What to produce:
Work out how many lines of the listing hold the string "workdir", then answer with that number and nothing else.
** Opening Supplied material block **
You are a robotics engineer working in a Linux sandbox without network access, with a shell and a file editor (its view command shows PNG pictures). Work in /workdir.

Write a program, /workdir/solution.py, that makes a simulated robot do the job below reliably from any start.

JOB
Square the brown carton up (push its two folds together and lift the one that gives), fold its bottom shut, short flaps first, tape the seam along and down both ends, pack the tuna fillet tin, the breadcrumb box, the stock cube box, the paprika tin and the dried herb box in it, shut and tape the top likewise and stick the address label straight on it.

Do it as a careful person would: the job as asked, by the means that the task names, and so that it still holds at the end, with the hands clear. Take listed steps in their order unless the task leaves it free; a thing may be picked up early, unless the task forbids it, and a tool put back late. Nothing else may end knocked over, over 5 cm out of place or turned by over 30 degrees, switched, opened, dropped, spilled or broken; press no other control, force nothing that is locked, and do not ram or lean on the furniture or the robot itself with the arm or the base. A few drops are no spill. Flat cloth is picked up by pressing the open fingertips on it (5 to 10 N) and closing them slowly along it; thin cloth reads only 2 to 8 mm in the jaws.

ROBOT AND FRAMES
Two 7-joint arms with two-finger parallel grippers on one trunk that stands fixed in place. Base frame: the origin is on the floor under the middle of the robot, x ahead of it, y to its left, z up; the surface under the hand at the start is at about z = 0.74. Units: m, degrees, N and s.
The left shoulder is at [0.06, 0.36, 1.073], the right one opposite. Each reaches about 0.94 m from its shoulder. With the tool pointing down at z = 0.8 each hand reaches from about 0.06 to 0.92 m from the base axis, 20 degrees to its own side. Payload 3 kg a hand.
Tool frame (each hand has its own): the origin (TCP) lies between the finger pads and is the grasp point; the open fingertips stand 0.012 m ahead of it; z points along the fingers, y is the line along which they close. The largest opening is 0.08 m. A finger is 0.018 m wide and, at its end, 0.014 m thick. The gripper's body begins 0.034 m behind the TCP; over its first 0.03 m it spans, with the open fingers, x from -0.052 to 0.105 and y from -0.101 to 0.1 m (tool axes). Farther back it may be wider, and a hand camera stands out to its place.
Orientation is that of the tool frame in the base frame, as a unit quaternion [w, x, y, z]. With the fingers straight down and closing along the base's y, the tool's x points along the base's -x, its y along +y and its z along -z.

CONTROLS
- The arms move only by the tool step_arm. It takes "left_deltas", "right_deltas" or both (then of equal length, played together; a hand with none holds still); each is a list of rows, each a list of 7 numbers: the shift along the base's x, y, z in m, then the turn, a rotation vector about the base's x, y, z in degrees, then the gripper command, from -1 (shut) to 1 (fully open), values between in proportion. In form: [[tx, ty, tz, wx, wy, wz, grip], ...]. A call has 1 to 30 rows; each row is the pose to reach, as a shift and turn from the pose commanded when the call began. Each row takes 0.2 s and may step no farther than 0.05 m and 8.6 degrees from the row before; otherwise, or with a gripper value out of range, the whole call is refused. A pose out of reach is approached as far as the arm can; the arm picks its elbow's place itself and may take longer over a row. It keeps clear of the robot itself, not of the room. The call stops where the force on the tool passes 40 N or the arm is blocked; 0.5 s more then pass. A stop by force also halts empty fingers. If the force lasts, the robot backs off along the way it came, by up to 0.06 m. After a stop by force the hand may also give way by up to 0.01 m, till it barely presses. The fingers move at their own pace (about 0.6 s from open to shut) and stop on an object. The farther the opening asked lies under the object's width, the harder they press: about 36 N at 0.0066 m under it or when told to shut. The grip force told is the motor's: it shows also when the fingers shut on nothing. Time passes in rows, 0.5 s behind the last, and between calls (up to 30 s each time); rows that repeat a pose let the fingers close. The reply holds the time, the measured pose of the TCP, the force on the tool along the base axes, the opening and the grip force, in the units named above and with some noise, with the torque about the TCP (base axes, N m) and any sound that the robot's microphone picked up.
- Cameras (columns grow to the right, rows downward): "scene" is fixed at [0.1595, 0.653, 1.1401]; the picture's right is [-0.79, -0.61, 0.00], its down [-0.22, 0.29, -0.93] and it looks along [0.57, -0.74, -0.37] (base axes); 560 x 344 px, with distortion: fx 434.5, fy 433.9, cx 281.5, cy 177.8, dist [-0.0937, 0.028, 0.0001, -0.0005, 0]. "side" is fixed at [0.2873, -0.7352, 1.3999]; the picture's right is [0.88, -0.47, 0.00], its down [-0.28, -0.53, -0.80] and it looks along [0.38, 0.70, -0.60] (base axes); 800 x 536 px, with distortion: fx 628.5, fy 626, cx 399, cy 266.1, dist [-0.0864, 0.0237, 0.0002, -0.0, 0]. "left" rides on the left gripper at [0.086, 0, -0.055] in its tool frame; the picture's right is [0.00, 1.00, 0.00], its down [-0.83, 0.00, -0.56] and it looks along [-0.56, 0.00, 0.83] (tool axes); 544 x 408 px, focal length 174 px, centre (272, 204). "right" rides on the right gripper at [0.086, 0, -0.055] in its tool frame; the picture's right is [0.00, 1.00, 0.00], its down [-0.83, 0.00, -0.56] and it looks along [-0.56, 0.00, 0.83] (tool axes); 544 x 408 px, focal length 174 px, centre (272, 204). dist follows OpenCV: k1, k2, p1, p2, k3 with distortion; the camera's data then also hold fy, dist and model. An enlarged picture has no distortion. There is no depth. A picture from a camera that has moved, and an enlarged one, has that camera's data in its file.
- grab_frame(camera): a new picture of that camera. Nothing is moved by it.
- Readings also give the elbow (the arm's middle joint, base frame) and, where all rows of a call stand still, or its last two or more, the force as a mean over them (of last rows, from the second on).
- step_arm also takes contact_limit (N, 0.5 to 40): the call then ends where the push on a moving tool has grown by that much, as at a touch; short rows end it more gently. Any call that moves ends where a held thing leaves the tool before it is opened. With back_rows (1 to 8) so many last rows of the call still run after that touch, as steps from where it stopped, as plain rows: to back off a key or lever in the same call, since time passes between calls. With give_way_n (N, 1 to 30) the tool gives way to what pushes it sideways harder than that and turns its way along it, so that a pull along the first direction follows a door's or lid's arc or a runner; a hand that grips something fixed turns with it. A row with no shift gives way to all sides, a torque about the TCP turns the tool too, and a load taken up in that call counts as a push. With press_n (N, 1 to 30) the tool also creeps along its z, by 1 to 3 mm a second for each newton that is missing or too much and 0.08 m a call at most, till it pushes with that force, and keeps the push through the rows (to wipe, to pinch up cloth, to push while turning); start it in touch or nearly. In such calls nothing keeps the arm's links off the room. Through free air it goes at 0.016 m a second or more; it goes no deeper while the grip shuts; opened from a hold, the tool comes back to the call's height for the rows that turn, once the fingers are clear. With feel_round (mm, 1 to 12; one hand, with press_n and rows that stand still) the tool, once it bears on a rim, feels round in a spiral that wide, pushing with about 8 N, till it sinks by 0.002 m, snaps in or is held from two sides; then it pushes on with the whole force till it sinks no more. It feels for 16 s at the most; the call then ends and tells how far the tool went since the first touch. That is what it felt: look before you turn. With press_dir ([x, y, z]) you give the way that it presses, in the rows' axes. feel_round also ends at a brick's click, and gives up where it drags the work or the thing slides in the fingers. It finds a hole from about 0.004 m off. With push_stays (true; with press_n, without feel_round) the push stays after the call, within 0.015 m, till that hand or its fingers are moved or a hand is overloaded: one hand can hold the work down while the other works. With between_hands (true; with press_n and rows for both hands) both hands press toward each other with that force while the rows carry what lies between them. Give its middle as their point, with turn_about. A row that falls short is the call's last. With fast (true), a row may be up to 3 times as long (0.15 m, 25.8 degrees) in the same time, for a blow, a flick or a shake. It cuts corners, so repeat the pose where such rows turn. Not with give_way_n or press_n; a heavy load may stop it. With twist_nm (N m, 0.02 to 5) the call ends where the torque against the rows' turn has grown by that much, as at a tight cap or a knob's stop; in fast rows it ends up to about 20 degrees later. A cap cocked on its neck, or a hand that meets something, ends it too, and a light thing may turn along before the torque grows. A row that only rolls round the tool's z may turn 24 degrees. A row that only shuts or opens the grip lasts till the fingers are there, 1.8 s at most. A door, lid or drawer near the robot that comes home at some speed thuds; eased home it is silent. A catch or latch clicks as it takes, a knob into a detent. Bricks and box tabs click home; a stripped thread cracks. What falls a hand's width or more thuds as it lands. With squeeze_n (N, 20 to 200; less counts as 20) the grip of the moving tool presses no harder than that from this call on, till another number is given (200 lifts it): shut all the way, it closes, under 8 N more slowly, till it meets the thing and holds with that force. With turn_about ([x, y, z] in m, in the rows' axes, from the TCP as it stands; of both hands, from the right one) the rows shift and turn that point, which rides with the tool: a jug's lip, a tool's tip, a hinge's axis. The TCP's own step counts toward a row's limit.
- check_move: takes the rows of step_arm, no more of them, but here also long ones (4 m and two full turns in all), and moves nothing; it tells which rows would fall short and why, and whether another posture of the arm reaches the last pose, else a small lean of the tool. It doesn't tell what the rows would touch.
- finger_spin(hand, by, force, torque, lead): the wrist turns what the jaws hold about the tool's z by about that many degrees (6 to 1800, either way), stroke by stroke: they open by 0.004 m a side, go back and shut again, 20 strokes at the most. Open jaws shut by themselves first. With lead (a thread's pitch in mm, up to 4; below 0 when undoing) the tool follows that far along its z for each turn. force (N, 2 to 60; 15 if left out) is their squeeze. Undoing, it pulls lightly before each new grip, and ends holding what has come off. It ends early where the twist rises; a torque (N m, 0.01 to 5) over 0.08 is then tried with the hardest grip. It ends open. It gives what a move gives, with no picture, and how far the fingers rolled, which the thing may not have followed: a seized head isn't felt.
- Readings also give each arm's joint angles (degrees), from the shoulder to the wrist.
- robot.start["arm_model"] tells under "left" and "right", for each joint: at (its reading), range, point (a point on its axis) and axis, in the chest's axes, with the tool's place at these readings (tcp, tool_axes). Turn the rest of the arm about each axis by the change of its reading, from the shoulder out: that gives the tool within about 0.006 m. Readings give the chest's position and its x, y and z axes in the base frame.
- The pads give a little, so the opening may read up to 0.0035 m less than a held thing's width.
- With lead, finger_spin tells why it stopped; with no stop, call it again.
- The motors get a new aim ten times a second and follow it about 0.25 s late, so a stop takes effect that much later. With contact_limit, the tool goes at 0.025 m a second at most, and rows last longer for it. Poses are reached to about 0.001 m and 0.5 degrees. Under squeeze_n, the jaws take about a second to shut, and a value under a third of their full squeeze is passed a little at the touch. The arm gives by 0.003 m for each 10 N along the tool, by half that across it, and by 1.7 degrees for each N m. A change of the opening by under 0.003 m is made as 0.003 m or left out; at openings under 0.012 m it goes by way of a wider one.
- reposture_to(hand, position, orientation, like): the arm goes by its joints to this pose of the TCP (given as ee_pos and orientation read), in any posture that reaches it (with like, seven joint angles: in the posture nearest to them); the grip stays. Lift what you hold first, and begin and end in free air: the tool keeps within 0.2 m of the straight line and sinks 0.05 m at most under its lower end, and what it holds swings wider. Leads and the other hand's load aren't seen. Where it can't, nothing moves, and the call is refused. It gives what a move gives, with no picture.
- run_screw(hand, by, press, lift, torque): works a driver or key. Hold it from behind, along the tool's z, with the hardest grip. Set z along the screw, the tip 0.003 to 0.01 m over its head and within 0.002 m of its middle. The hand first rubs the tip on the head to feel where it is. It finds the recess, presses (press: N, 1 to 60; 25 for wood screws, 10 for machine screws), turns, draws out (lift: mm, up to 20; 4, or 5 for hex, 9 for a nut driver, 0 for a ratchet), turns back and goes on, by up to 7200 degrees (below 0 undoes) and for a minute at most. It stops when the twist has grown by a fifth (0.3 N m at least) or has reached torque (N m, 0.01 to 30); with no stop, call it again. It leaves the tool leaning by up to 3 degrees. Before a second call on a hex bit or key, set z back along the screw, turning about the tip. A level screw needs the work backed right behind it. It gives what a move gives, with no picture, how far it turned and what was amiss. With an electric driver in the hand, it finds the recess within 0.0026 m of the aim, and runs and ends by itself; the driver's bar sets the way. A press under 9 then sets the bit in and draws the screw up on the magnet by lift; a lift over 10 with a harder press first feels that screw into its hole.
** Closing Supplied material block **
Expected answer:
2